El barrismo

Julio 09, 2017 - 07:15 a.m. Por: Luis Guillermo Restrepo Satizabal

Por culpa de la delincuencia que se tomó las tales barras, el fútbol colombiano puede estar dando pasos hacia su desaparición. O, por lo menos, para que la afición se aleje de los estadios que antes fueron epicentros de diversión sana y pacífica.

Lo que está sucediendo ahora no es nuevo. Es la consecuencia de años o décadas en las cuales se dejó prosperar el desorden con la disculpa de que las barras son la mejor manera de demostrar la fortaleza de un equipo y el poder de convocatoria.

Lo que se produjo detrás del amor por una camiseta o del interés por seguir un deporte, fue el aprovechamiento del espíritu gregario del ser humano. Y es usado por quienes vieron la posibilidad de vender drogas ilícitas en grupos amparados por disculpas como el ‘barrismo’, exótica palabreja que se combina con el adjetivo ‘social’ para entregar inmunidad contra el deber de mantener el orden y proteger a la sociedad.

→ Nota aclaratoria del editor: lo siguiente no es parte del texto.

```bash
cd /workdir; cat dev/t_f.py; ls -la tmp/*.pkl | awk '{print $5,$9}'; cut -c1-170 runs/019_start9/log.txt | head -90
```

Eso se produjo hace una década, y llevó a que se emitiera una ley, la 1270 de 2009 que crea comisiones enormes e inútiles para detener la amenaza. Y un decreto, el 1717 de 2010, que pretende reglamentar hasta el más ínfimo detalle de la asistencia a los estadios. En él se crean más comisiones inútiles y se les da representatividad y jerarquías a las barras.

El resultado es que, a partir de este año, si usted no tiene carnet de algún equipo, no puede entrar a presenciar un partido de fútbol. Es decir, si usted es una persona decente que quiere enseñarle a sus hijos por qué le gusta el Cali o el América no puede llevarlo al estadio donde usted disfrutó su amor por un equipo si no está carnetizado. Eso dice la División Mayor del Fútbol Colombiano.

Pero las barras y los ‘barristas’ sí podrán hacerlo porque para ellos habrá facilidades. Aunque esas organizaciones hayan sido tomadas por traficantes y se hayan producido muertes a causa de las guerras por el negocio. Aunque, como ocurrió en Cali hace poco, las barras se trencen en batallas campales con disparos incluidos en la Avenida Roosevelt, a la una de la tarde. Y después se tomen la cancha para darse cuchilladas, mientras en la Calle Quinta atracaban a los automóviles dizque pidiendo plata para el transporte.

Así se lavó las manos el Estado. Y como estamos en un “país de derechos”, nada puede hacerse. Ahora basta ponerse una camiseta para cometer tropelías. Quienes pagan la violencia que se tomó el fútbol son los aficionados y los equipos, así no sean de los que promueven esas barras, les dan entradas, plata, camisetas y ‘carnés’.

Todo indica entonces que los culpables de la violencia en los estadios son los ciudadanos que van a divertirse y no las barras que causan horror en las calles y en los estadios. Por eso les exigen un carnet que no necesitan.

Por su parte, las autoridades muestran su impotencia para combatir la barbarie. Para completar, el Código de Policía considera el fútbol como un espectáculo privado, que lo es, lo que la faculta para pedir que la vigilancia sea ejercida por organizaciones privadas.

Tocará promover en los niños la afición por el Real Madrid o el Barcelona. Con ello se evitará exponerlos al riesgo creado por la mezcla de la violencia con unas autoridades que no quieren enfrentarla y una Dimayor que prohíbe el ingreso a los estadios de quienes entienden el fútbol como un deporte que une y no como una disculpa para convertirse en antisocial que porta camiseta y carnet de ‘barrista’.